The level of sheer stupidity involved in taking standardized testing to the extreme is apparent in one online item, and another aptly criticizes "Management by Pinheads." And we have them. In our legislature.

Exhibit A.

Exhibit B.

Explain to me what is the measure of an educated person. Winning a Nobel Prize? Few do. Making a Bill Gates/Warren Buffet fortune? Few do. Writing a Pynchon novel is something only Pynchon has done. Without having to take a multiple choice test about novel writing.

Scoring in the 99th percentile on the LSAT? Is that a measure of an educated person? It may help get you into a law school, but will you have the talent in pressing circumstances to fashion an acquital on, "If the glove don't fit, you've got to acquit?"

Of those legislators pushing for standardized testing, how many will publish their own SAT scores? 

Financial genius Nienow? Suppose he did score highly. That proves what? That the SBA and taxpayers should mop up his personal fiscal bad-judgment mess?

These are bozos leading a bozo parade, union busting being the actual aim, and some should know better.

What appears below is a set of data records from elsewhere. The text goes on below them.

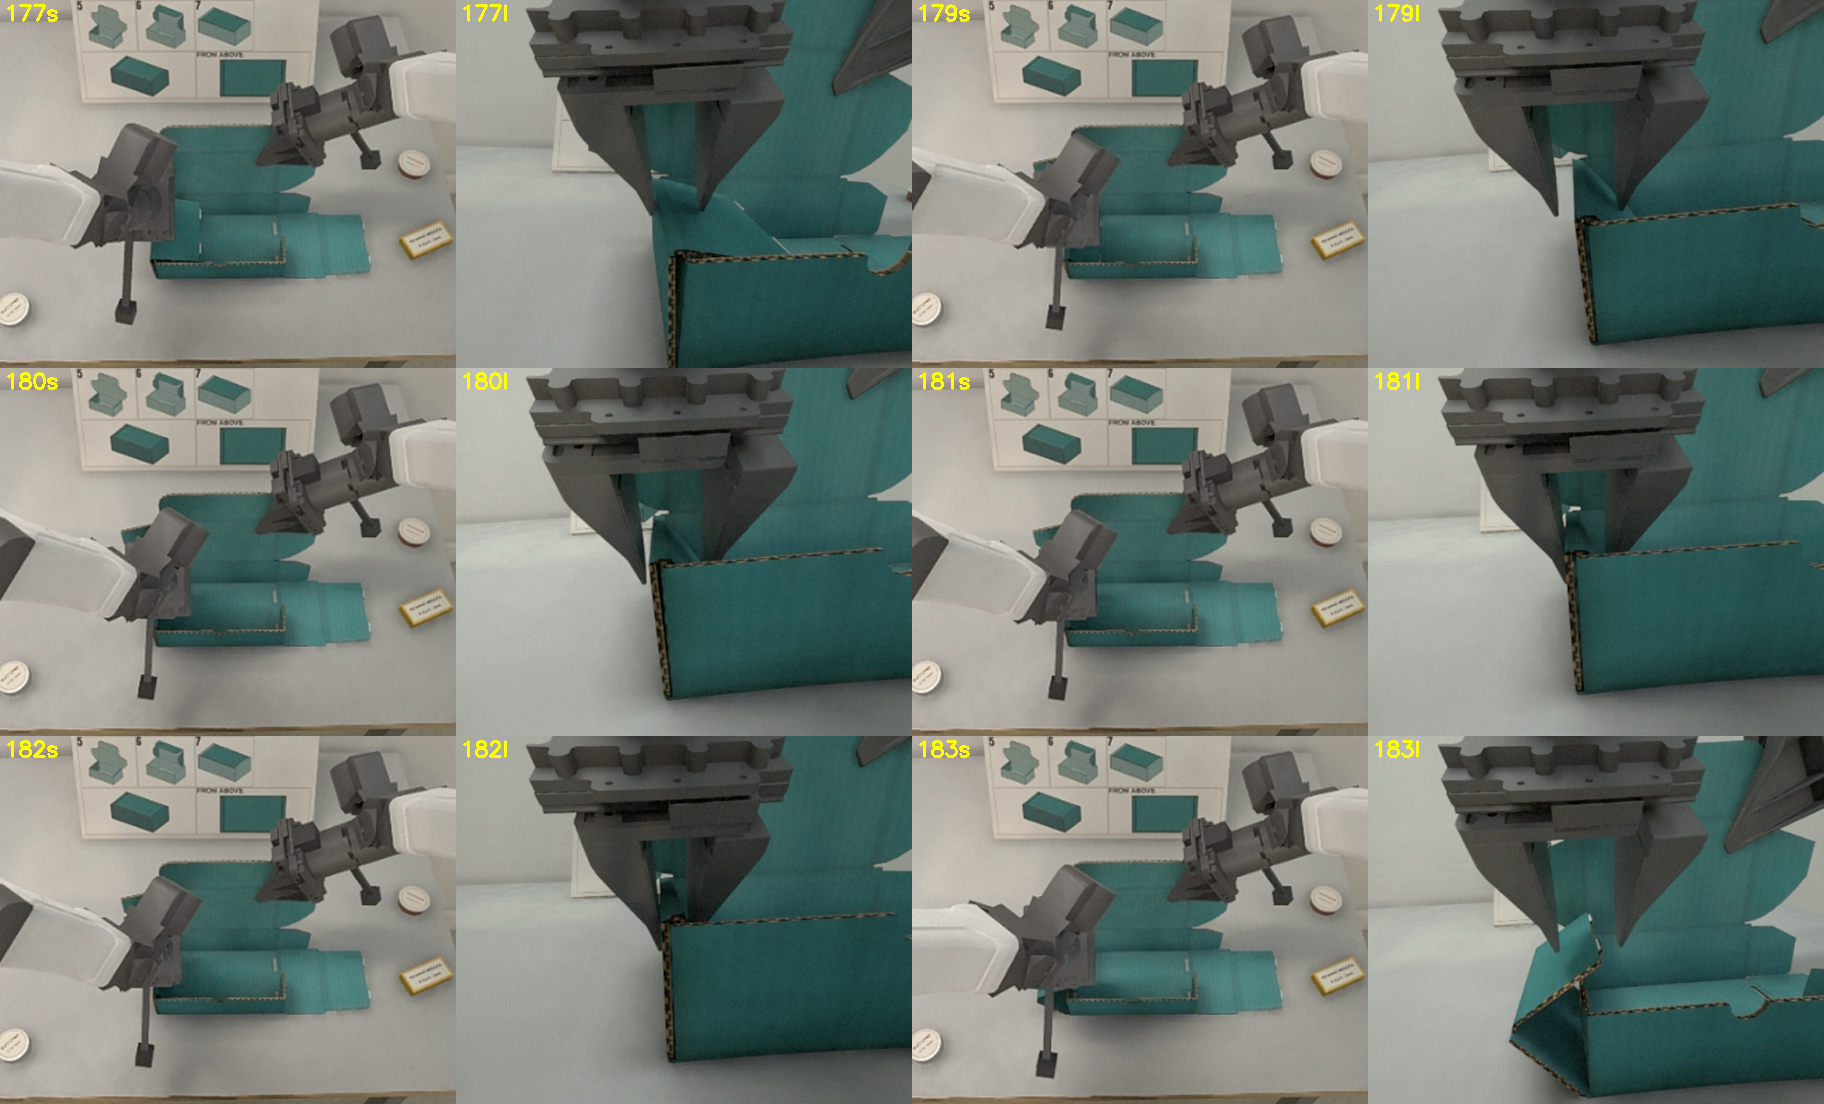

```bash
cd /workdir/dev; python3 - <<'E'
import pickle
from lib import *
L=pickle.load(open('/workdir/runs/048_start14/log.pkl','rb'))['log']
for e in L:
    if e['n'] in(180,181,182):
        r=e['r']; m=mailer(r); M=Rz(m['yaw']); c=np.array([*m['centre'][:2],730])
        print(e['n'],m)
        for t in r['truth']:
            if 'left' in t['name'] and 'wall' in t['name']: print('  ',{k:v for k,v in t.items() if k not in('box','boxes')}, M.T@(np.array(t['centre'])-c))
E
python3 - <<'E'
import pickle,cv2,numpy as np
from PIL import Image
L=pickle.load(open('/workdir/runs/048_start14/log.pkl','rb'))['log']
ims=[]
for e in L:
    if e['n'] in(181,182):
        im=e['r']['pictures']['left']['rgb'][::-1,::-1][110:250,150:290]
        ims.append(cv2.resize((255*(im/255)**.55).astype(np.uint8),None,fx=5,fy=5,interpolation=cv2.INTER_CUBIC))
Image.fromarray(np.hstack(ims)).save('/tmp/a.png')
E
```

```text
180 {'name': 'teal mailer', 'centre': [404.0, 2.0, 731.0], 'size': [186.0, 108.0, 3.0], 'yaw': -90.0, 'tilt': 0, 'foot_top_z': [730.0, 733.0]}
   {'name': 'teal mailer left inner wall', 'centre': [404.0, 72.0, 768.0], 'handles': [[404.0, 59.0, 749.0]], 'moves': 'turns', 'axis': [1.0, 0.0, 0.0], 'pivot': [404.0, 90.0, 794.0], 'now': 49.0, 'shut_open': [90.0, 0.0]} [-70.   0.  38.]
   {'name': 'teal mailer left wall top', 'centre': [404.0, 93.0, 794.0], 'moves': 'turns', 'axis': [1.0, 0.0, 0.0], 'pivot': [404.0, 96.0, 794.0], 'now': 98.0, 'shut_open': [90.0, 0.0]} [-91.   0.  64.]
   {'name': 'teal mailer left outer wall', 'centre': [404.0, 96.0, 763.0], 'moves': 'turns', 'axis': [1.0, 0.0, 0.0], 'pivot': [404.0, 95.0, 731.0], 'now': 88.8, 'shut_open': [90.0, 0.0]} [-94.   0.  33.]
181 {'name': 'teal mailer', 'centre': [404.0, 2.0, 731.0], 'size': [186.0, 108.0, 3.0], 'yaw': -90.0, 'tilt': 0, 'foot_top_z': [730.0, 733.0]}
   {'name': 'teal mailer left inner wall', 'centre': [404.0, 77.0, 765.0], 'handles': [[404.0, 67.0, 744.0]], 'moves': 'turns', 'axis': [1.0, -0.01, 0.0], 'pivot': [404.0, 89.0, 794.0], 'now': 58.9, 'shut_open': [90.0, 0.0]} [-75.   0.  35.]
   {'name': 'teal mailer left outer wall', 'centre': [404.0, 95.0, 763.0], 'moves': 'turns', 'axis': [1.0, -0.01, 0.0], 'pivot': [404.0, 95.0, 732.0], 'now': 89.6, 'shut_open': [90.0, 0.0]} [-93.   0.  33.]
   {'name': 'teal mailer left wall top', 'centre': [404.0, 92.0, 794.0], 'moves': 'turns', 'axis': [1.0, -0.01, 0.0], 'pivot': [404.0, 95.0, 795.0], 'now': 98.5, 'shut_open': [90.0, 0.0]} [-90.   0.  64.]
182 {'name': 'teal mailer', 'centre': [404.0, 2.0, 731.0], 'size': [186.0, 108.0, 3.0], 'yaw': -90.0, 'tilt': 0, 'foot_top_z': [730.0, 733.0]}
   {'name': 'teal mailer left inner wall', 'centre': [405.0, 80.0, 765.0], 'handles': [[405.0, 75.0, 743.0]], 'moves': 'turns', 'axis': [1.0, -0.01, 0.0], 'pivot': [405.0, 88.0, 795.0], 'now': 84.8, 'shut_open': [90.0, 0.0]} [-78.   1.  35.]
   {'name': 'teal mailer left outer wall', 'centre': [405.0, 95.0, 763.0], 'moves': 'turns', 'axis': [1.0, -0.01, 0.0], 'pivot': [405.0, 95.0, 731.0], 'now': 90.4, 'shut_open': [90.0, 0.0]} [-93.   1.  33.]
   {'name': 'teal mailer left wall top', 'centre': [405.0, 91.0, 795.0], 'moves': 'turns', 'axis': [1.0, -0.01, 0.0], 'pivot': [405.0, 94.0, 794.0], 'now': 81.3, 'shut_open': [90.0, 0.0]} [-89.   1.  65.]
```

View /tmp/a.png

Yes there truly are problems with winnowing talent as students move upstream, yes along the way the majority really do get left behind, but remember Medtronic was the result of a first class post-graduate medical school program at the Twin Cities campus, and the entrepreneurial sparks for succeeding generations do not come from children left behind, but from those not held back from where their capabilities and tenacity can allow them to reach.

And yes, Bill Gates scored big time three sigma or so off the high end from the middle of the SAT bell curve, and yes, he scored big cash/power accumulation while he can demonstrate an exceptional SAT score, but that is irrelevant to preparing an entire population to think semi-analytically in order to be capable of productively participating in voting, holding a steady job, seeking and holding office, or getting a PhD in grad school at MIT.

And yes, there is dead wood in any bureaucracy, in Boeing, in Airbus, they are big enough that some will be in and over their heads. It is the same with teaching. But those parroting, "Give standardized tests, it's Nirvana," should note that neither Boeing nor Airbus do that, and they produce very safe airplanes which we value in large part because of the successful judgment of the engineers and cost accountants who know where to shave a buck, and where the risk of dogmatic buck-shaving is too high. Show me one good multiple choice test that uncovers Boeing-grade management and engineering judgment skills.

There isn't any.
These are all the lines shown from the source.